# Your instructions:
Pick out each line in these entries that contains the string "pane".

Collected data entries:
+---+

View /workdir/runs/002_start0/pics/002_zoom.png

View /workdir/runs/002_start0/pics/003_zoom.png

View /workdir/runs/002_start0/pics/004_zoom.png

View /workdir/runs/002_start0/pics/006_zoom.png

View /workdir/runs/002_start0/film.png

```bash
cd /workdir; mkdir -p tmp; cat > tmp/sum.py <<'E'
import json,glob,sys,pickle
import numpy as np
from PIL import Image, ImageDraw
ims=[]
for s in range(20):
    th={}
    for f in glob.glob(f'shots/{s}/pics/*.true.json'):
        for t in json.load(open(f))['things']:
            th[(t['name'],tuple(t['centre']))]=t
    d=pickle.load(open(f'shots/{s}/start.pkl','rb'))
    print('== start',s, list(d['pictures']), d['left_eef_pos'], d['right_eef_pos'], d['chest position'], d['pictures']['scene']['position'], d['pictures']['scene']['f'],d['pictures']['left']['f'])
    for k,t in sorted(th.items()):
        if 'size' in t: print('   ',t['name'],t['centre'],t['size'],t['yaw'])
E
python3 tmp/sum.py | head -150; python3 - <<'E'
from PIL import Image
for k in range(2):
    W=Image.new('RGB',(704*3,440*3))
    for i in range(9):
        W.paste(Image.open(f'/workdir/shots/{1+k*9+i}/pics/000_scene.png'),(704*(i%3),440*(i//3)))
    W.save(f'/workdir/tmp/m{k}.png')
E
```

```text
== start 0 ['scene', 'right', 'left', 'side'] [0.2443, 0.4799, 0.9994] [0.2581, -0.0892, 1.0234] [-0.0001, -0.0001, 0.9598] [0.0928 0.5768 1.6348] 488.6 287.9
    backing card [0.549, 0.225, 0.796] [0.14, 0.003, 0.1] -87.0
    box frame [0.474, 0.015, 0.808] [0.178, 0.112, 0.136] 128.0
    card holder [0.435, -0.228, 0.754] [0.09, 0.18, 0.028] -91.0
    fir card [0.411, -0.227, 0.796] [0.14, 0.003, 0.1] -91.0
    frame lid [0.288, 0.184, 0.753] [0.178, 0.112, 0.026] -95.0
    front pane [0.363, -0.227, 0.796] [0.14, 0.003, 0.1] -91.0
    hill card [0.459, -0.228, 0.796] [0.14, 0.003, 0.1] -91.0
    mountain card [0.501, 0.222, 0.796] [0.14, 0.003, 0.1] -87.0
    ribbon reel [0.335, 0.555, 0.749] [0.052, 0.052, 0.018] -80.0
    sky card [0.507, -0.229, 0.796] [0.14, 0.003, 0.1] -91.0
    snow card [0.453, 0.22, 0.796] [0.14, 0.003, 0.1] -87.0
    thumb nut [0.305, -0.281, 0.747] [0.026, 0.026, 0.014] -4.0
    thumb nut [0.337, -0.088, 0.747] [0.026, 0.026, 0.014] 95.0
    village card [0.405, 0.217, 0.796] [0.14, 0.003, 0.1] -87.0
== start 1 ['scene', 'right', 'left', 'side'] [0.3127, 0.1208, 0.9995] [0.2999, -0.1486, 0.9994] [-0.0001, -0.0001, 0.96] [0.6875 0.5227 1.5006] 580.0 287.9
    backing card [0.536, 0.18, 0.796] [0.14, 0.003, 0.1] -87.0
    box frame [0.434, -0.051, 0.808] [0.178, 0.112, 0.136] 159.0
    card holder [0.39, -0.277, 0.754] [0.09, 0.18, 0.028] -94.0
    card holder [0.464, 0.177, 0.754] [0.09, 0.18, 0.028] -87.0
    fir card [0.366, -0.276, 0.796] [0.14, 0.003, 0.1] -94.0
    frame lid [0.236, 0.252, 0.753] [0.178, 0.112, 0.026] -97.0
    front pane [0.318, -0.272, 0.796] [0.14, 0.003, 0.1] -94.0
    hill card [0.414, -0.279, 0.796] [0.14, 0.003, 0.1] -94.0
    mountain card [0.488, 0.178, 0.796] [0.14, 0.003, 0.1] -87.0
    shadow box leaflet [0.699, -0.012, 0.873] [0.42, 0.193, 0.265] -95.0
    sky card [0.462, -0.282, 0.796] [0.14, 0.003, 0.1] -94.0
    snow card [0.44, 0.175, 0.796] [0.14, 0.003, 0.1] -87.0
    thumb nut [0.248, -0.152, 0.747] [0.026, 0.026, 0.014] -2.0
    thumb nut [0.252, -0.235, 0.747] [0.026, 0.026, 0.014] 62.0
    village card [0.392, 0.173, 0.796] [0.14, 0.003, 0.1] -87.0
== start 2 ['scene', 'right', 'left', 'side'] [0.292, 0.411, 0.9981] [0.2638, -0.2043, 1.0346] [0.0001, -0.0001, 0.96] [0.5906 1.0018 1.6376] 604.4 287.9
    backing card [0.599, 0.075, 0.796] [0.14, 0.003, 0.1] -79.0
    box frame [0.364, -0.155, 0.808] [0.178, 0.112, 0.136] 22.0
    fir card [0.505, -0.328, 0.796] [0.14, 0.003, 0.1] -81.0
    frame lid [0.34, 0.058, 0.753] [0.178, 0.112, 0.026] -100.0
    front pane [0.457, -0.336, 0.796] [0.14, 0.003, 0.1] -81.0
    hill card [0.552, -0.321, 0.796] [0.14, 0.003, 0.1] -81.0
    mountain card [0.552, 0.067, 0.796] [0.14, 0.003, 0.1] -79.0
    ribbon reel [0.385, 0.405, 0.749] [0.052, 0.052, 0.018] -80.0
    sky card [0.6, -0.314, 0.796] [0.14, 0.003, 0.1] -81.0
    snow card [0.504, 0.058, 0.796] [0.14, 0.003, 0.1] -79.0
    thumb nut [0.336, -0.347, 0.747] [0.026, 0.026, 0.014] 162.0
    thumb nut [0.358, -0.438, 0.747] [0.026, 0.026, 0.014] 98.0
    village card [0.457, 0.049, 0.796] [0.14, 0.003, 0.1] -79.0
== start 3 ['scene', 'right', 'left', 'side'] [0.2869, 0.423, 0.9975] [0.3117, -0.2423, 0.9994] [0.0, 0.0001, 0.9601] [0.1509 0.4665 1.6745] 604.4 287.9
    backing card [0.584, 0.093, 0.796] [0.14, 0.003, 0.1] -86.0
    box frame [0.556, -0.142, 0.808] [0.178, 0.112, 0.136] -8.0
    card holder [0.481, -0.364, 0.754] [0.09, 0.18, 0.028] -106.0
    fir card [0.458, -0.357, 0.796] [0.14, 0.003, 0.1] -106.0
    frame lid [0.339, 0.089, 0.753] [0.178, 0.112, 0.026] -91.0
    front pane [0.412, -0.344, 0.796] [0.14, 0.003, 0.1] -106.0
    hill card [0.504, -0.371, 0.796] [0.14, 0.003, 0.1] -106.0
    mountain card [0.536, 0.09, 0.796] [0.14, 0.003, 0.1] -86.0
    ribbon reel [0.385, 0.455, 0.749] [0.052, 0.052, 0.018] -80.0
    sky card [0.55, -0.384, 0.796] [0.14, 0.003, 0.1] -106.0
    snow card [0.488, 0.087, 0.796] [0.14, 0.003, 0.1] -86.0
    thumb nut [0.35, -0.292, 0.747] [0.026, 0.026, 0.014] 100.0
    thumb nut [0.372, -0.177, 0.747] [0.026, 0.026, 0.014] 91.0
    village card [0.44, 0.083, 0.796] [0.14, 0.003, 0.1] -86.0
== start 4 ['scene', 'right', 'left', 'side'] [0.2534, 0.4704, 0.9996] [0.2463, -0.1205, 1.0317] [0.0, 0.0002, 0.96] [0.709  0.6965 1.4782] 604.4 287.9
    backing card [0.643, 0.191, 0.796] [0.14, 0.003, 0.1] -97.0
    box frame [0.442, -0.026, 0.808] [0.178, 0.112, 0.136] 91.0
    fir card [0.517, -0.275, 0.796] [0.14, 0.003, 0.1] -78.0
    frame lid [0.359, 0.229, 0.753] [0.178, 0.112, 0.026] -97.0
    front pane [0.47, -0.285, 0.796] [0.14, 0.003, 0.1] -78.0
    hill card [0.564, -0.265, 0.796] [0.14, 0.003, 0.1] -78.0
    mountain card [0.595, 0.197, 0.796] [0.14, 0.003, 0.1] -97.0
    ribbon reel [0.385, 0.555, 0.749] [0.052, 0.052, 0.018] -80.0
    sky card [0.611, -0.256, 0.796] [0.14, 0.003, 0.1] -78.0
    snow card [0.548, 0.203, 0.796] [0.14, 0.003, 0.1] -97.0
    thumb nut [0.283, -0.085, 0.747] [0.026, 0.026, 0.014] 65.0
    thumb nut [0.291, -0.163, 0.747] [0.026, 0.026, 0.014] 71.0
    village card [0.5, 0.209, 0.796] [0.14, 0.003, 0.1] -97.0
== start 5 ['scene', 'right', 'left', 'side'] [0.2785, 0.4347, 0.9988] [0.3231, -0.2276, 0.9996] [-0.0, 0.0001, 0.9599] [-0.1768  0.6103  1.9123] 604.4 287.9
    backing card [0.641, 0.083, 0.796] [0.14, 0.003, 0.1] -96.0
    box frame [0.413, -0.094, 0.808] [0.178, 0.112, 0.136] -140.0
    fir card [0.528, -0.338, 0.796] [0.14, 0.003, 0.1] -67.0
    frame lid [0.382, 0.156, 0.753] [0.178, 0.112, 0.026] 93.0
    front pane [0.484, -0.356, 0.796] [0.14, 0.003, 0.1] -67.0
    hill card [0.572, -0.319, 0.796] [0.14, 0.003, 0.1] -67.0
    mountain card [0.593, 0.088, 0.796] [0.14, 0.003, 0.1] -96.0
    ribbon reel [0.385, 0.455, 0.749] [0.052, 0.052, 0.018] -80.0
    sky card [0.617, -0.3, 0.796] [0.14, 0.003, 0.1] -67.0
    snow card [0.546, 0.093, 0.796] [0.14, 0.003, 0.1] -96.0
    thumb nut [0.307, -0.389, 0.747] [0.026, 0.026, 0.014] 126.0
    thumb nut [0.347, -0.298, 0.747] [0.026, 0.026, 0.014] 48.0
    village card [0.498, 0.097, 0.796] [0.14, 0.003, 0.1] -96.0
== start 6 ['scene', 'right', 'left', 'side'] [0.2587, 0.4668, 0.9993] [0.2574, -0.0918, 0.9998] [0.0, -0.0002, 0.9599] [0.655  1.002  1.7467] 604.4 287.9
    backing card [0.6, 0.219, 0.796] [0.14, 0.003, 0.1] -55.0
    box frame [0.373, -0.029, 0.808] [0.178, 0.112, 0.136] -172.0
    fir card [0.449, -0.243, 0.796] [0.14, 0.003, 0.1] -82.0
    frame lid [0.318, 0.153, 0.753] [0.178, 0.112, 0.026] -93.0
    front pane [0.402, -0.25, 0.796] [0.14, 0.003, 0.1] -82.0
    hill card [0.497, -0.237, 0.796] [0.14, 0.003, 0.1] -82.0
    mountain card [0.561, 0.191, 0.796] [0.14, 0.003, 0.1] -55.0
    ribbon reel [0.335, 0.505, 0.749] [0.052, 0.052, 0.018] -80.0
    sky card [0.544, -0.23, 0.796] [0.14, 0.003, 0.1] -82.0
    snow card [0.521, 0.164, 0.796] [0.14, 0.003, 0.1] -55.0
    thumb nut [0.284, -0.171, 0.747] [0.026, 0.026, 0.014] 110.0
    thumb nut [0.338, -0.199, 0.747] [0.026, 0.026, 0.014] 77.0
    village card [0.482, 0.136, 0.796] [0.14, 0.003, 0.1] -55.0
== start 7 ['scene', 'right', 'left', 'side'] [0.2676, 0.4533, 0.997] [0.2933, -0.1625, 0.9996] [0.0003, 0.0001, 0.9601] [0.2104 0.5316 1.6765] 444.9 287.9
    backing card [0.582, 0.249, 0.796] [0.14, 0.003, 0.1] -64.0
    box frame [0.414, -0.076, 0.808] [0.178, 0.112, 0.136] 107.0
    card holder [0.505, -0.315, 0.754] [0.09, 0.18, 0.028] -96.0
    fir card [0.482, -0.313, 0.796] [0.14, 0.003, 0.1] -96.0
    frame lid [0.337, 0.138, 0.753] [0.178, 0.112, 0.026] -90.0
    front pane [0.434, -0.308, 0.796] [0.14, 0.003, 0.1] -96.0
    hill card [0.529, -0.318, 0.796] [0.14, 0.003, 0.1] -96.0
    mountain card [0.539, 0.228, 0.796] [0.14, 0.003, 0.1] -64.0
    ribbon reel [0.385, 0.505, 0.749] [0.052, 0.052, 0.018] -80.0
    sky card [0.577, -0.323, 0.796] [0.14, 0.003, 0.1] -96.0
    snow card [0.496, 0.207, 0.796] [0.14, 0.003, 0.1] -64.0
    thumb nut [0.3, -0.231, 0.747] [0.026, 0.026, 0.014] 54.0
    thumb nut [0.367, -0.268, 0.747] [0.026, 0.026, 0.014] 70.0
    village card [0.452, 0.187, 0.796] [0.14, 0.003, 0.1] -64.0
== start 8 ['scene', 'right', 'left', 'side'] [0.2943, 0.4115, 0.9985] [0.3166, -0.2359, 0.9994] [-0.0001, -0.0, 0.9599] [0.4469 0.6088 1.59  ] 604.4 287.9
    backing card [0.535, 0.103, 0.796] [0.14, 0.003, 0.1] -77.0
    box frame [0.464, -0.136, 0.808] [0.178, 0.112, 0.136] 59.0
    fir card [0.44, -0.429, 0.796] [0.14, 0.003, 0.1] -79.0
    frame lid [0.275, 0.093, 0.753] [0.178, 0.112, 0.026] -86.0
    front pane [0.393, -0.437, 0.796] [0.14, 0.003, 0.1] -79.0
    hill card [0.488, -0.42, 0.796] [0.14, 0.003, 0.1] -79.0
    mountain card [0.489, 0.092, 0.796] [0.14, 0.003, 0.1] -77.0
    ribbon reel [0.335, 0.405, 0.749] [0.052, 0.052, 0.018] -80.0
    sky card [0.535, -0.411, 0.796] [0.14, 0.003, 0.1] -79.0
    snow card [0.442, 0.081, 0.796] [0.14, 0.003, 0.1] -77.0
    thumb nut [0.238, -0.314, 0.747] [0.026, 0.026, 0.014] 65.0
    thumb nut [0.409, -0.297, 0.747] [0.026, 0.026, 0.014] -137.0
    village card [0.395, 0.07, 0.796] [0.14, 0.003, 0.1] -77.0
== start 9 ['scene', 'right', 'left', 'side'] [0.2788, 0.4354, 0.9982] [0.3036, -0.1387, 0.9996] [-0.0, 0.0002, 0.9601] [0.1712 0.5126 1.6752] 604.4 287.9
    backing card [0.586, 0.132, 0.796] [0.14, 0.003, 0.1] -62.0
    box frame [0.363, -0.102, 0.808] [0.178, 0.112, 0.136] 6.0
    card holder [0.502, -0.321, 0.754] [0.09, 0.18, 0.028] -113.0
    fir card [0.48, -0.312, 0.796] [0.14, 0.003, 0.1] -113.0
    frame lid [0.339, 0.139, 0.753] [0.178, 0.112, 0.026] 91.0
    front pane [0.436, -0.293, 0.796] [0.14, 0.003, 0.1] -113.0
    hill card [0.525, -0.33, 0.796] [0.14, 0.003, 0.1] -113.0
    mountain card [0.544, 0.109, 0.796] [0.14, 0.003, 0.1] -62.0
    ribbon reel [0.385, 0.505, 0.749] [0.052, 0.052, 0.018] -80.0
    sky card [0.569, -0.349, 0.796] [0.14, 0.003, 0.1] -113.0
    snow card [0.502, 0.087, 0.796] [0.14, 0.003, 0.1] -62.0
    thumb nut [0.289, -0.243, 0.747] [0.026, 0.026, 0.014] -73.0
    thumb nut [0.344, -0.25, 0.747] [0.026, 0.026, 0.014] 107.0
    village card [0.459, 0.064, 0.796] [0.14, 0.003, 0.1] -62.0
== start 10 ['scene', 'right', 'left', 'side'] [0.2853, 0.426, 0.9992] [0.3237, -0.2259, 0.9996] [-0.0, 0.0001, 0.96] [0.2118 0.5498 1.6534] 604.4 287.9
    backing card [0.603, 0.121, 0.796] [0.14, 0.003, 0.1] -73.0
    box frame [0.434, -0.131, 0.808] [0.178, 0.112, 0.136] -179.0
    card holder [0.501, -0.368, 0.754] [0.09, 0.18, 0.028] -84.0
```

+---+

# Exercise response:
    front pane [0.363, -0.227, 0.796] [0.14, 0.003, 0.1] -91.0
    front pane [0.318, -0.272, 0.796] [0.14, 0.003, 0.1] -94.0
    front pane [0.457, -0.336, 0.796] [0.14, 0.003, 0.1] -81.0
    front pane [0.412, -0.344, 0.796] [0.14, 0.003, 0.1] -106.0
    front pane [0.47, -0.285, 0.796] [0.14, 0.003, 0.1] -78.0
    front pane [0.484, -0.356, 0.796] [0.14, 0.003, 0.1] -67.0
    front pane [0.402, -0.25, 0.796] [0.14, 0.003, 0.1] -82.0
    front pane [0.434, -0.308, 0.796] [0.14, 0.003, 0.1] -96.0
    front pane [0.393, -0.437, 0.796] [0.14, 0.003, 0.1] -79.0
    front pane [0.436, -0.293, 0.796] [0.14, 0.003, 0.1] -113.0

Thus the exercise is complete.